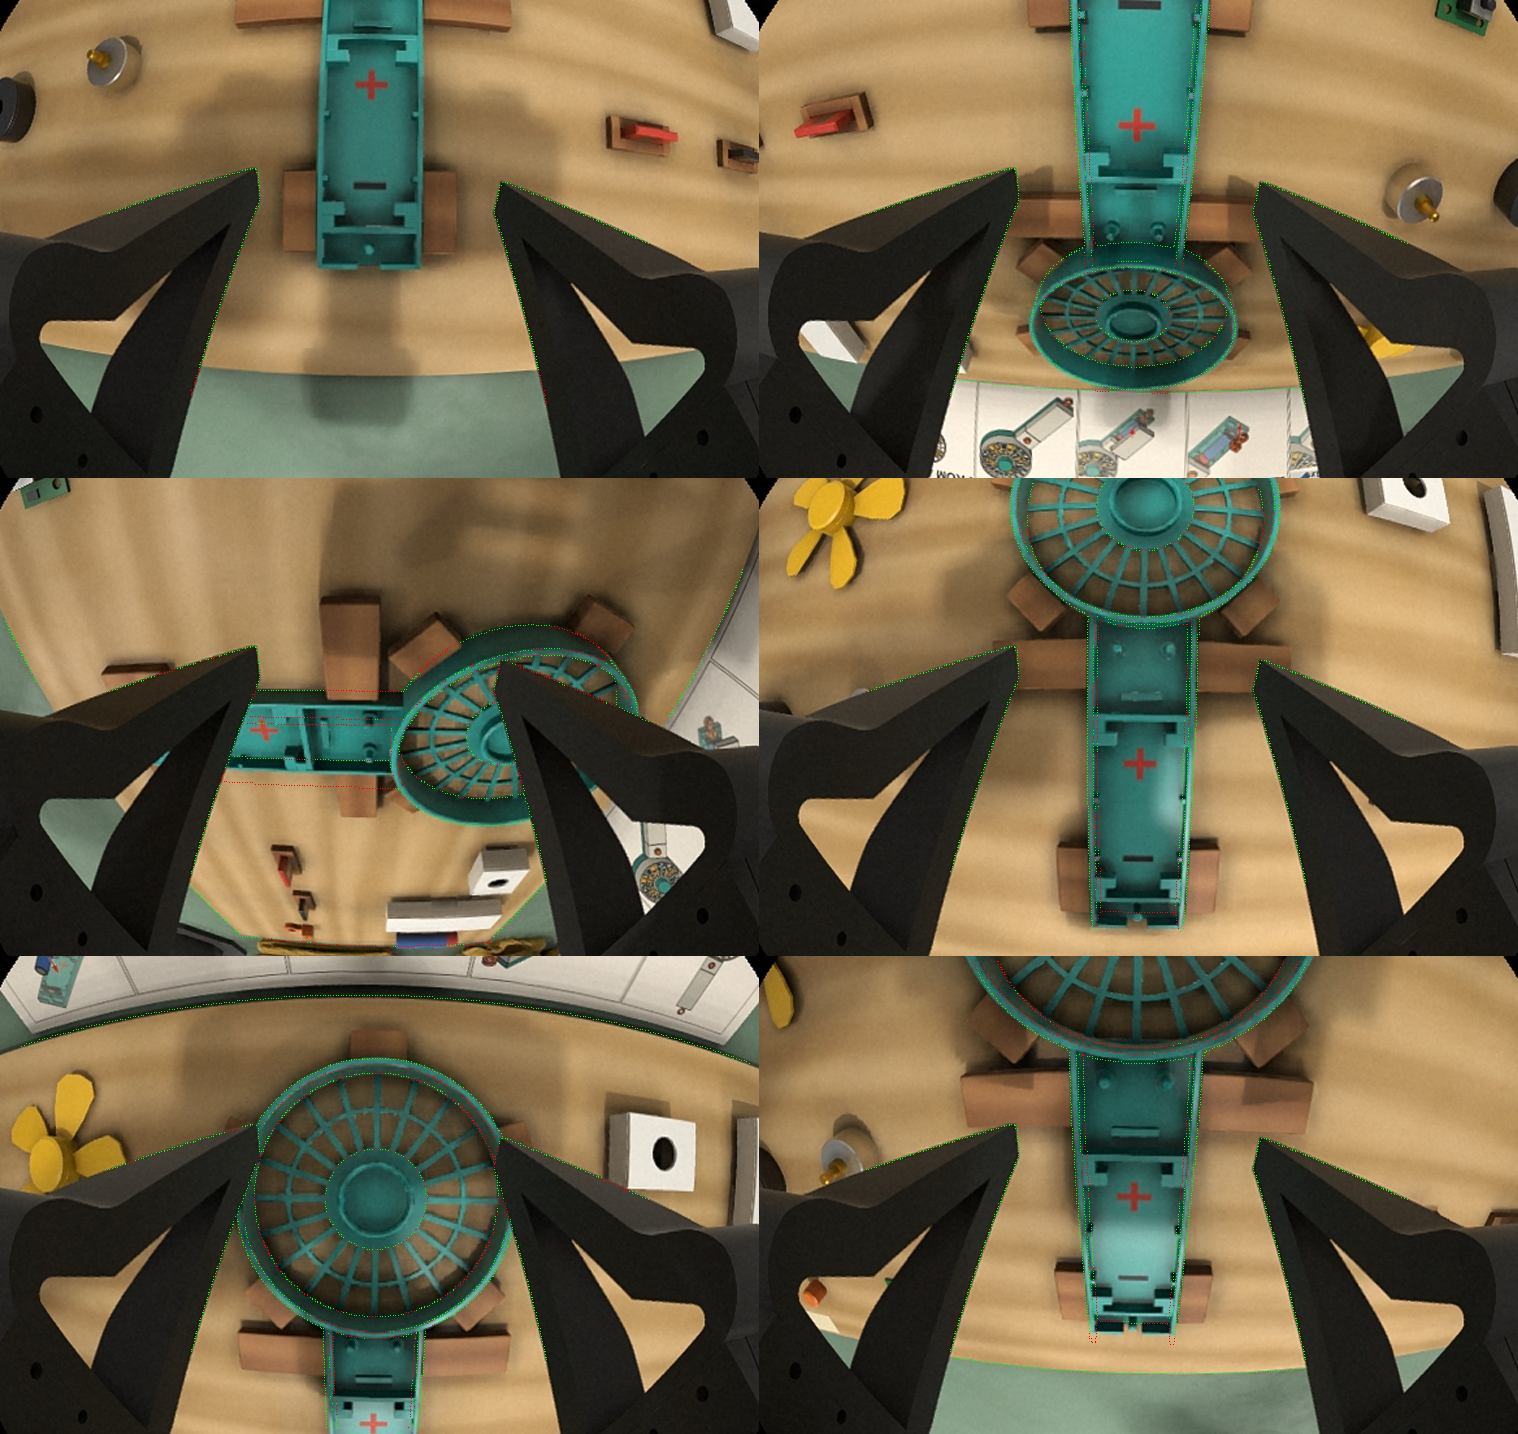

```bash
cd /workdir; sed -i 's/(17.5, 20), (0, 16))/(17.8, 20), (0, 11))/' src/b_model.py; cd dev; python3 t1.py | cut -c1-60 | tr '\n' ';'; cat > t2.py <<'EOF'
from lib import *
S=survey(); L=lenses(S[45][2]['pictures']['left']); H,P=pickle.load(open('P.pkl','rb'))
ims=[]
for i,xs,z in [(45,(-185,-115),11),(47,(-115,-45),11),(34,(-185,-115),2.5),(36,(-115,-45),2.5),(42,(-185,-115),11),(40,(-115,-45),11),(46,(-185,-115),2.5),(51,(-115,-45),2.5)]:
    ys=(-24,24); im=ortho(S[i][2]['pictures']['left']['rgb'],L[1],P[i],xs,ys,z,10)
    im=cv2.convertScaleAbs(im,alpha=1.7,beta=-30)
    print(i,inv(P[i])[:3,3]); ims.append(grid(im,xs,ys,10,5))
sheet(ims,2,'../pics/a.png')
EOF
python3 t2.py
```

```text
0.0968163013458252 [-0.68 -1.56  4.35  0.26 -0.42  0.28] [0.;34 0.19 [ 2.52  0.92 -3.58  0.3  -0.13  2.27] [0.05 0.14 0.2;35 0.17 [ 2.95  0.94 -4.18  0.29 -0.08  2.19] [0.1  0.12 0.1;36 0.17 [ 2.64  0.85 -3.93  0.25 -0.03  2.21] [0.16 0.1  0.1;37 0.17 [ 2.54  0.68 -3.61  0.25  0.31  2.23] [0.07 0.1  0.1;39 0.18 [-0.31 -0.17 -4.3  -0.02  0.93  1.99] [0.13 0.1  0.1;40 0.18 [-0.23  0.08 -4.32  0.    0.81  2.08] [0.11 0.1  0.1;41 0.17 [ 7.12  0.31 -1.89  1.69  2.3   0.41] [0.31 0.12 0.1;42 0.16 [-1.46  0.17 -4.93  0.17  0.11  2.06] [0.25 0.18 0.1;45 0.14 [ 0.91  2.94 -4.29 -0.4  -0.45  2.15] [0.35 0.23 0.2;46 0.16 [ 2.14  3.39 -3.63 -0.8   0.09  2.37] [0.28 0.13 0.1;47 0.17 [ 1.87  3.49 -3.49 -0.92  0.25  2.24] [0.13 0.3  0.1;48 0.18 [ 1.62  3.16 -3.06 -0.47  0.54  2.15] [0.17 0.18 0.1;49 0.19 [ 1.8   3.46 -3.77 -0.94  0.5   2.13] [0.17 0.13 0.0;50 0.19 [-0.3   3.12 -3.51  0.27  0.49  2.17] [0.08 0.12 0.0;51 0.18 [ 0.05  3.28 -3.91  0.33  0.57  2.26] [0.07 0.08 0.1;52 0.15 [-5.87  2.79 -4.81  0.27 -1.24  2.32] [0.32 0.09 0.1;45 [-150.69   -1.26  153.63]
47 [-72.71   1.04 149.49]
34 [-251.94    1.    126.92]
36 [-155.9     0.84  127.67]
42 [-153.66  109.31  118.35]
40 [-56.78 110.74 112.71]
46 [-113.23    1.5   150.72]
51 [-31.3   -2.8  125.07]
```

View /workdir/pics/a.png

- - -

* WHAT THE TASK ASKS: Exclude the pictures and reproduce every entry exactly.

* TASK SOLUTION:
```bash
cd /workdir; sed -i 's/(17.5, 20), (0, 16))/(17.8, 20), (0, 11))/' src/b_model.py; cd dev; python3 t1.py | cut -c1-60 | tr '\n' ';'; cat > t2.py <<'EOF'
from lib import *
S=survey(); L=lenses(S[45][2]['pictures']['left']); H,P=pickle.load(open('P.pkl','rb'))
ims=[]
for i,xs,z in [(45,(-185,-115),11),(47,(-115,-45),11),(34,(-185,-115),2.5),(36,(-115,-45),2.5),(42,(-185,-115),11),(40,(-115,-45),11),(46,(-185,-115),2.5),(51,(-115,-45),2.5)]:
    ys=(-24,24); im=ortho(S[i][2]['pictures']['left']['rgb'],L[1],P[i],xs,ys,z,10)
    im=cv2.convertScaleAbs(im,alpha=1.7,beta=-30)
    print(i,inv(P[i])[:3,3]); ims.append(grid(im,xs,ys,10,5))
sheet(ims,2,'../pics/a.png')
EOF
python3 t2.py
```

```text
0.0968163013458252 [-0.68 -1.56  4.35  0.26 -0.42  0.28] [0.;34 0.19 [ 2.52  0.92 -3.58  0.3  -0.13  2.27] [0.05 0.14 0.2;35 0.17 [ 2.95  0.94 -4.18  0.29 -0.08  2.19] [0.1  0.12 0.1;36 0.17 [ 2.64  0.85 -3.93  0.25 -0.03  2.21] [0.16 0.1  0.1;37 0.17 [ 2.54  0.68 -3.61  0.25  0.31  2.23] [0.07 0.1  0.1;39 0.18 [-0.31 -0.17 -4.3  -0.02  0.93  1.99] [0.13 0.1  0.1;40 0.18 [-0.23  0.08 -4.32  0.    0.81  2.08] [0.11 0.1  0.1;41 0.17 [ 7.12  0.31 -1.89  1.69  2.3   0.41] [0.31 0.12 0.1;42 0.16 [-1.46  0.17 -4.93  0.17  0.11  2.06] [0.25 0.18 0.1;45 0.14 [ 0.91  2.94 -4.29 -0.4  -0.45  2.15] [0.35 0.23 0.2;46 0.16 [ 2.14  3.39 -3.63 -0.8   0.09  2.37] [0.28 0.13 0.1;47 0.17 [ 1.87  3.49 -3.49 -0.92  0.25  2.24] [0.13 0.3  0.1;48 0.18 [ 1.62  3.16 -3.06 -0.47  0.54  2.15] [0.17 0.18 0.1;49 0.19 [ 1.8   3.46 -3.77 -0.94  0.5   2.13] [0.17 0.13 0.0;50 0.19 [-0.3   3.12 -3.51  0.27  0.49  2.17] [0.08 0.12 0.0;51 0.18 [ 0.05  3.28 -3.91  0.33  0.57  2.26] [0.07 0.08 0.1;52 0.15 [-5.87  2.79 -4.81  0.27 -1.24  2.32] [0.32 0.09 0.1;45 [-150.69   -1.26  153.63]
47 [-72.71   1.04 149.49]
34 [-251.94    1.    126.92]
36 [-155.9     0.84  127.67]
42 [-153.66  109.31  118.35]
40 [-56.78 110.74 112.71]
46 [-113.23    1.5   150.72]
51 [-31.3   -2.8  125.07]
```

View /workdir/pics/a.png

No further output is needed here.